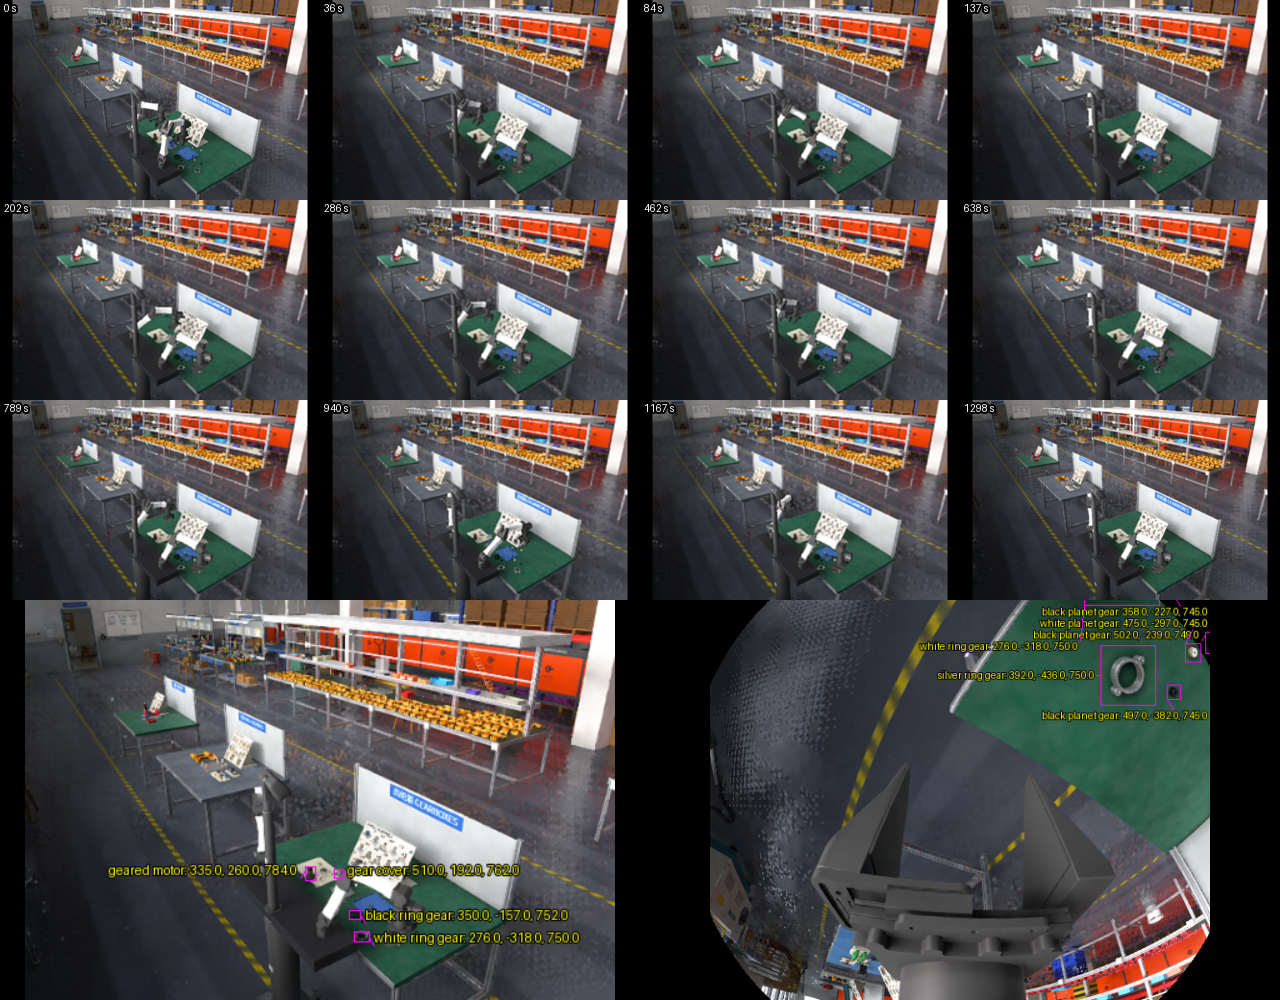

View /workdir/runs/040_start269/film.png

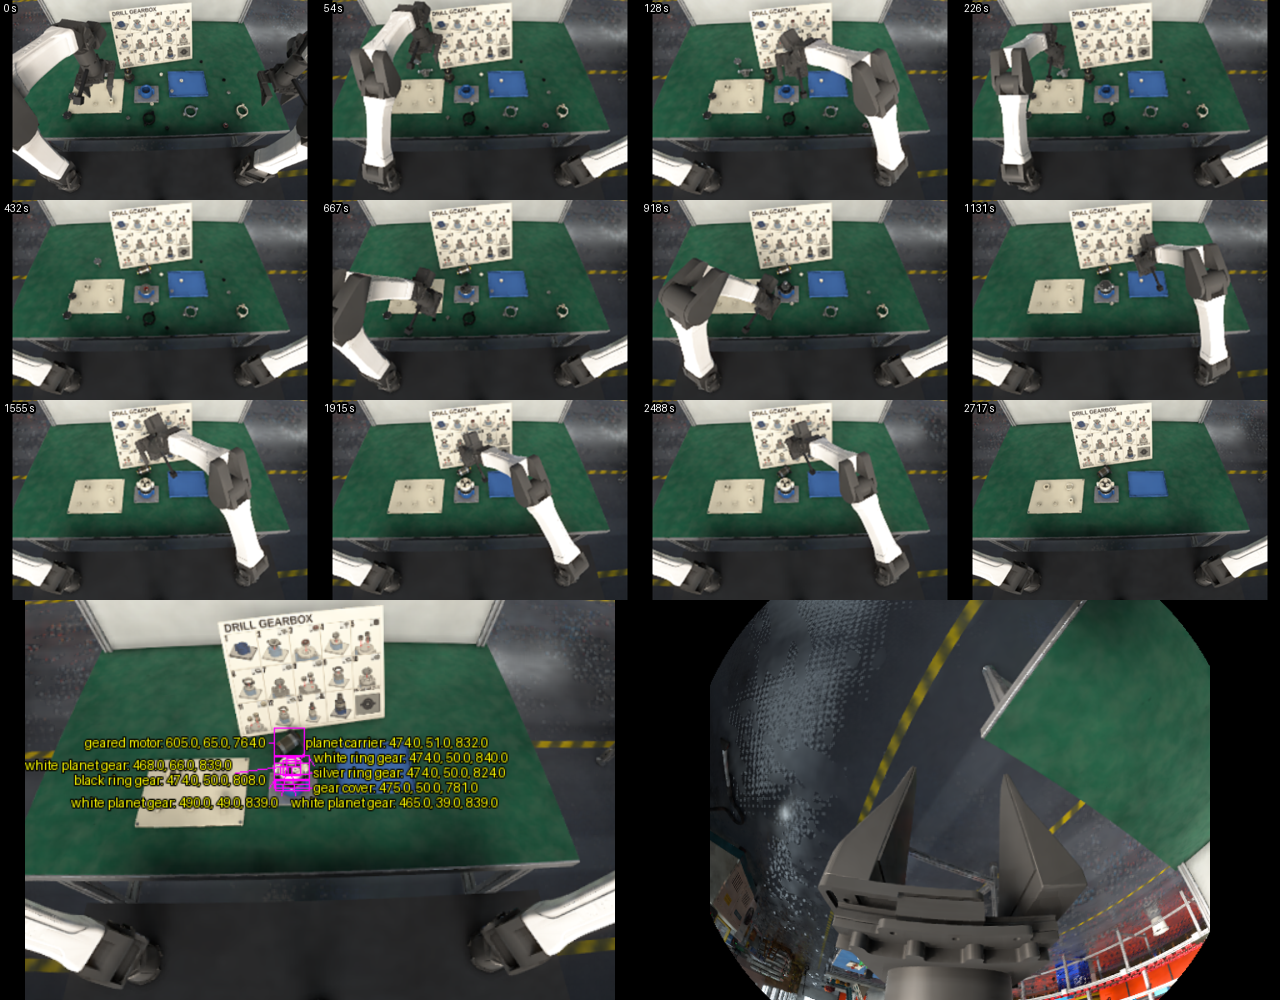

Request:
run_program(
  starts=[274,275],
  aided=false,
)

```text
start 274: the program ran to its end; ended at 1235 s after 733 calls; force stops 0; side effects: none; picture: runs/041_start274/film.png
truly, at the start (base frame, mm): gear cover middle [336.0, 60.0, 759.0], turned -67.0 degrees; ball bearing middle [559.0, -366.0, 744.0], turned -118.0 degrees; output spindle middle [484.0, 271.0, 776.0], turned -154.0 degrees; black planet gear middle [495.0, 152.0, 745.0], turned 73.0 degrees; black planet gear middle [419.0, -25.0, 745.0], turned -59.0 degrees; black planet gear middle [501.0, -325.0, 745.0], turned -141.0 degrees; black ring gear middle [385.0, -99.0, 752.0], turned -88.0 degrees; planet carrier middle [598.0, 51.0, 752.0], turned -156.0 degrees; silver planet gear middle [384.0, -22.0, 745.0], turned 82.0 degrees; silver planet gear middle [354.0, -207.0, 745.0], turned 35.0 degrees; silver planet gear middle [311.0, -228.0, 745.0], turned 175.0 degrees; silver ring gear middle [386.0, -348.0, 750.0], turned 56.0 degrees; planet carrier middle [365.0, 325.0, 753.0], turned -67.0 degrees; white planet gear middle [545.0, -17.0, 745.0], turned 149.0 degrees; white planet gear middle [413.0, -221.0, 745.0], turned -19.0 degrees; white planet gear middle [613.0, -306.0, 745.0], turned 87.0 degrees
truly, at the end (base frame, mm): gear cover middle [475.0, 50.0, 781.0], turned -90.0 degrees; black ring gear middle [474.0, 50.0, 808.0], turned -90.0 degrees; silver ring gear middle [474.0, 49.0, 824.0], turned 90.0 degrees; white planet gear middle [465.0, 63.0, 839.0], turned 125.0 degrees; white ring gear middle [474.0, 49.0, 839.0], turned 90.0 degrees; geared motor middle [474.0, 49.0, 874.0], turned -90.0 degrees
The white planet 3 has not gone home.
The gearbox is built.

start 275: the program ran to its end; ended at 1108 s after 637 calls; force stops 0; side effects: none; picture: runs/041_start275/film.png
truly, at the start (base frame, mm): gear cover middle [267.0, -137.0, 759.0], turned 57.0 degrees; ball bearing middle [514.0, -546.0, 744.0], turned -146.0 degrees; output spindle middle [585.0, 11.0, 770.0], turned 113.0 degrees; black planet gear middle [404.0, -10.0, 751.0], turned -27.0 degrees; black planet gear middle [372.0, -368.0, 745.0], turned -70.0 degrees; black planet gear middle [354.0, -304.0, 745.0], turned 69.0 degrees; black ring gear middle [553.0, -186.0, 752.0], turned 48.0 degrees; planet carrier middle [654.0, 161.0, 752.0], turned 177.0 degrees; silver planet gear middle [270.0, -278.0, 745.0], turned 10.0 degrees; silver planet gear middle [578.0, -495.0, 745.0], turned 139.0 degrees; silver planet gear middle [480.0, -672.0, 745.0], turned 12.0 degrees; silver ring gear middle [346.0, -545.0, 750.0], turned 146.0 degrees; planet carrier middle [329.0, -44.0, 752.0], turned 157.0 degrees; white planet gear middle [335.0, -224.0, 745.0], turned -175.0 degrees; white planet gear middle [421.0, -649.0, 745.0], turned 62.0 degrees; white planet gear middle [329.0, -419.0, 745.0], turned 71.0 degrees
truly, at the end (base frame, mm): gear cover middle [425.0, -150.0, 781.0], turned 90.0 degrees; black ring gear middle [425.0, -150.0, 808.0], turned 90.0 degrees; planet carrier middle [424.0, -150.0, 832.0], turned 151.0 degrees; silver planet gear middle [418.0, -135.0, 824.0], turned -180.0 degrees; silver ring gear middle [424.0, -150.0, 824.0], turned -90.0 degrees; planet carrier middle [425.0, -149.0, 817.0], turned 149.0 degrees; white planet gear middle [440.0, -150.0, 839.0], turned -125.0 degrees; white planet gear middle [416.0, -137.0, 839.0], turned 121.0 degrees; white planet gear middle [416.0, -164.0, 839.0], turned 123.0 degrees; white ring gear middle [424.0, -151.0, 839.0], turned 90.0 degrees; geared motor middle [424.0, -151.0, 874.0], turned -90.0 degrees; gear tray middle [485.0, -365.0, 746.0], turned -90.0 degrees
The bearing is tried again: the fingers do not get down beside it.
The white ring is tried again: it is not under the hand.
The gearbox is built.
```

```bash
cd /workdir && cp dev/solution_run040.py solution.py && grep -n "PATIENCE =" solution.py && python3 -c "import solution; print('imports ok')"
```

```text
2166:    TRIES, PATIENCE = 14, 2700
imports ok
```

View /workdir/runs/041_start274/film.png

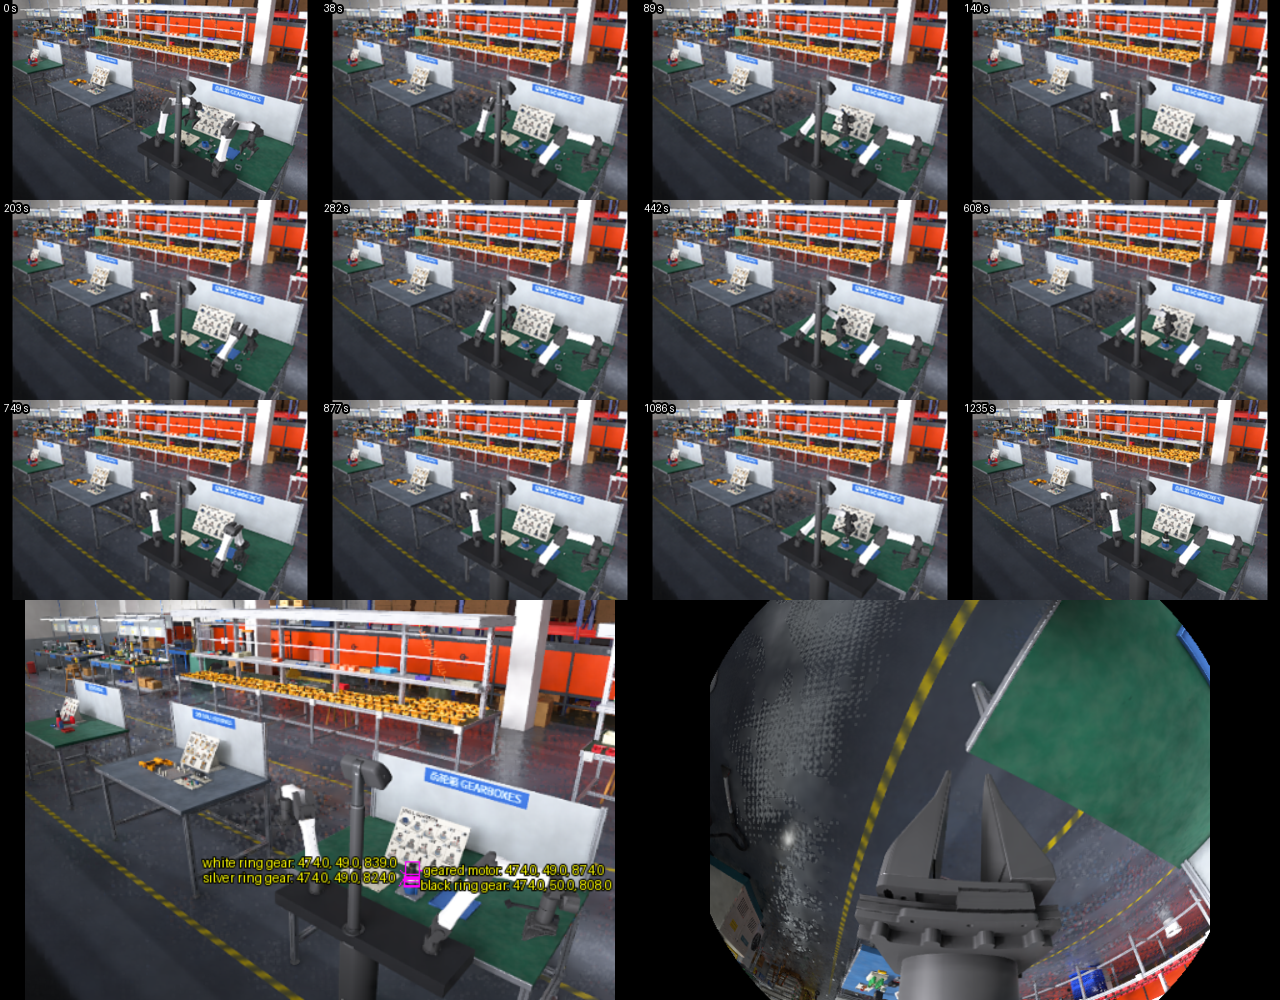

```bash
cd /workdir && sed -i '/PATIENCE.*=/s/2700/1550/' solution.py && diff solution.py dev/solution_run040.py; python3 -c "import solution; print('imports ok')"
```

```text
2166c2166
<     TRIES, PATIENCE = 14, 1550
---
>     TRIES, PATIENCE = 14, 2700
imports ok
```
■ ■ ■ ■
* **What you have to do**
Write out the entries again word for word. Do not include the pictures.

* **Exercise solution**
View /workdir/runs/040_start269/film.png


Request:
run_program(
  starts=[274,275],
  aided=false,
)

```text
start 274: the program ran to its end; ended at 1235 s after 733 calls; force stops 0; side effects: none; picture: runs/041_start274/film.png
truly, at the start (base frame, mm): gear cover middle [336.0, 60.0, 759.0], turned -67.0 degrees; ball bearing middle [559.0, -366.0, 744.0], turned -118.0 degrees; output spindle middle [484.0, 271.0, 776.0], turned -154.0 degrees; black planet gear middle [495.0, 152.0, 745.0], turned 73.0 degrees; black planet gear middle [419.0, -25.0, 745.0], turned -59.0 degrees; black planet gear middle [501.0, -325.0, 745.0], turned -141.0 degrees; black ring gear middle [385.0, -99.0, 752.0], turned -88.0 degrees; planet carrier middle [598.0, 51.0, 752.0], turned -156.0 degrees; silver planet gear middle [384.0, -22.0, 745.0], turned 82.0 degrees; silver planet gear middle [354.0, -207.0, 745.0], turned 35.0 degrees; silver planet gear middle [311.0, -228.0, 745.0], turned 175.0 degrees; silver ring gear middle [386.0, -348.0, 750.0], turned 56.0 degrees; planet carrier middle [365.0, 325.0, 753.0], turned -67.0 degrees; white planet gear middle [545.0, -17.0, 745.0], turned 149.0 degrees; white planet gear middle [413.0, -221.0, 745.0], turned -19.0 degrees; white planet gear middle [613.0, -306.0, 745.0], turned 87.0 degrees
truly, at the end (base frame, mm): gear cover middle [475.0, 50.0, 781.0], turned -90.0 degrees; black ring gear middle [474.0, 50.0, 808.0], turned -90.0 degrees; silver ring gear middle [474.0, 49.0, 824.0], turned 90.0 degrees; white planet gear middle [465.0, 63.0, 839.0], turned 125.0 degrees; white ring gear middle [474.0, 49.0, 839.0], turned 90.0 degrees; geared motor middle [474.0, 49.0, 874.0], turned -90.0 degrees
The white planet 3 has not gone home.
The gearbox is built.

start 275: the program ran to its end; ended at 1108 s after 637 calls; force stops 0; side effects: none; picture: runs/041_start275/film.png
truly, at the start (base frame, mm): gear cover middle [267.0, -137.0, 759.0], turned 57.0 degrees; ball bearing middle [514.0, -546.0, 744.0], turned -146.0 degrees; output spindle middle [585.0, 11.0, 770.0], turned 113.0 degrees; black planet gear middle [404.0, -10.0, 751.0], turned -27.0 degrees; black planet gear middle [372.0, -368.0, 745.0], turned -70.0 degrees; black planet gear middle [354.0, -304.0, 745.0], turned 69.0 degrees; black ring gear middle [553.0, -186.0, 752.0], turned 48.0 degrees; planet carrier middle [654.0, 161.0, 752.0], turned 177.0 degrees; silver planet gear middle [270.0, -278.0, 745.0], turned 10.0 degrees; silver planet gear middle [578.0, -495.0, 745.0], turned 139.0 degrees; silver planet gear middle [480.0, -672.0, 745.0], turned 12.0 degrees; silver ring gear middle [346.0, -545.0, 750.0], turned 146.0 degrees; planet carrier middle [329.0, -44.0, 752.0], turned 157.0 degrees; white planet gear middle [335.0, -224.0, 745.0], turned -175.0 degrees; white planet gear middle [421.0, -649.0, 745.0], turned 62.0 degrees; white planet gear middle [329.0, -419.0, 745.0], turned 71.0 degrees
truly, at the end (base frame, mm): gear cover middle [425.0, -150.0, 781.0], turned 90.0 degrees; black ring gear middle [425.0, -150.0, 808.0], turned 90.0 degrees; planet carrier middle [424.0, -150.0, 832.0], turned 151.0 degrees; silver planet gear middle [418.0, -135.0, 824.0], turned -180.0 degrees; silver ring gear middle [424.0, -150.0, 824.0], turned -90.0 degrees; planet carrier middle [425.0, -149.0, 817.0], turned 149.0 degrees; white planet gear middle [440.0, -150.0, 839.0], turned -125.0 degrees; white planet gear middle [416.0, -137.0, 839.0], turned 121.0 degrees; white planet gear middle [416.0, -164.0, 839.0], turned 123.0 degrees; white ring gear middle [424.0, -151.0, 839.0], turned 90.0 degrees; geared motor middle [424.0, -151.0, 874.0], turned -90.0 degrees; gear tray middle [485.0, -365.0, 746.0], turned -90.0 degrees
The bearing is tried again: the fingers do not get down beside it.
The white ring is tried again: it is not under the hand.
The gearbox is built.
```

```bash
cd /workdir && cp dev/solution_run040.py solution.py && grep -n "PATIENCE =" solution.py && python3 -c "import solution; print('imports ok')"
```

```text
2166:    TRIES, PATIENCE = 14, 2700
imports ok
```

View /workdir/runs/041_start274/film.png


```bash
cd /workdir && sed -i '/PATIENCE.*=/s/2700/1550/' solution.py && diff solution.py dev/solution_run040.py; python3 -c "import solution; print('imports ok')"
```

```text
2166c2166
<     TRIES, PATIENCE = 14, 1550
---
>     TRIES, PATIENCE = 14, 2700
imports ok
```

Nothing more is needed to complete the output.